On January 27, 2014, a former employee filed a disability discrimination and wrongful termination lawsuit against St. Francis Medical Center and HR manager Laura James.
The employee, who worked at the Trenton, New Jersey medical center as a materials manager for over three years, claims that he “was subjected to animosity and hostility” because of his disabilities and was terminated “in retaliation for requesting accommodations (light duty and time off from work).”
According to the complaint:
On or about March 8, 2013, Plaintiff suffered a serious work-related injury to his back.
Plaintiff filed a worker’s compensation claim in relation to his injury.
Plaintiff received worker’s compensation benefits until he returned to work in or about May 2013.
Plaintiff was placed on “light duty” upon his return to work.
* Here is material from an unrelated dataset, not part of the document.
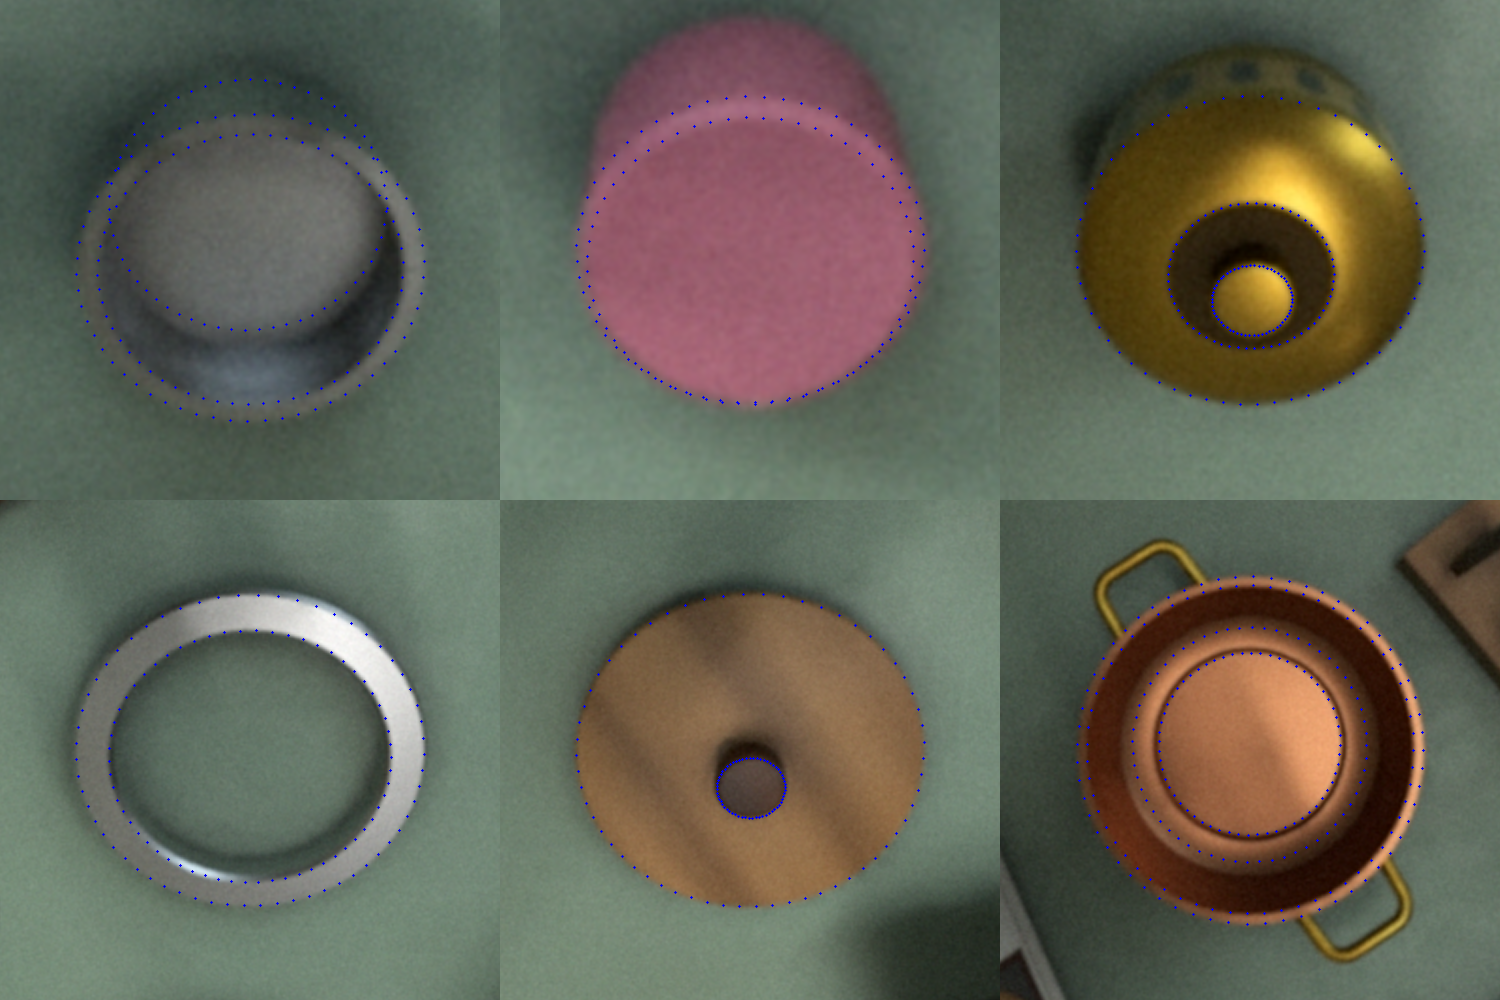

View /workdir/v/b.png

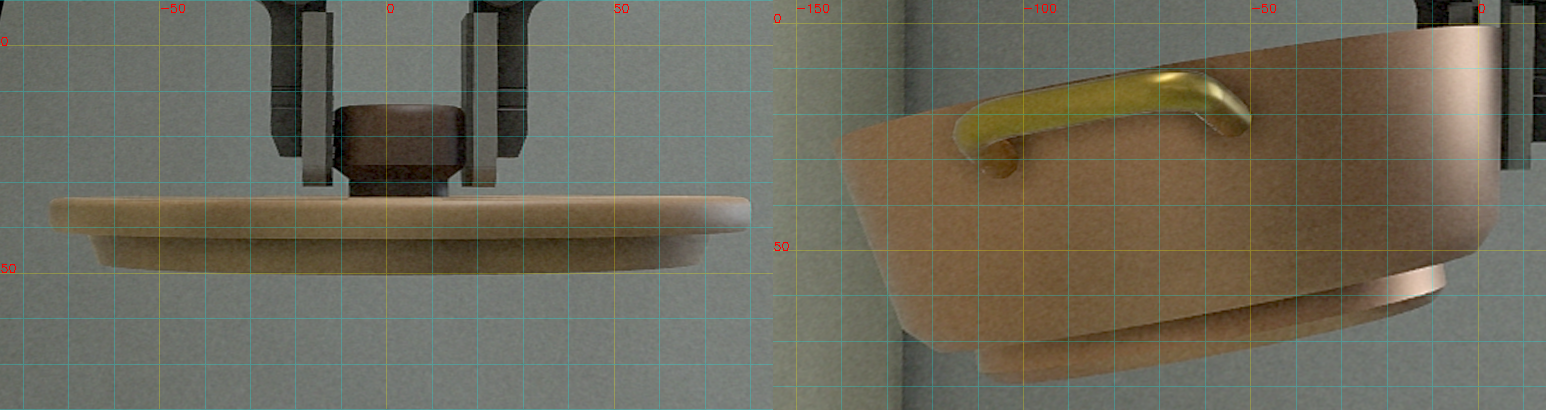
Defendant Hospital’s management transferred Plaintiff to a receptionist position in response to his light duty restrictions.
Plaintiffs injury required him to miss work from in or about May until on or about June 28, 2013.
Upon Plaintiffs return to work in or about July, Defendant Individual (Laura James) met with Plaintiff to discuss his restrictions.
During the aforementioned meeting, Defendant Individual questioned what Plaintiff’s intentions were and expressed hostility towards his inability to go back to full duty. Defendant Individual further expressed a direct discriminatory animus by telling Plaintiff he was no good to the company in reference to his injury and restrictions.
Plaintiff was required to see a company doctor, who told Plaintiff that human resources did not want Plaintiff on light duty, yet the doctor kept Plaintiff on light duty.
In or about mid-December 2013, Plaintiff was cleared to return to full duty by his physician.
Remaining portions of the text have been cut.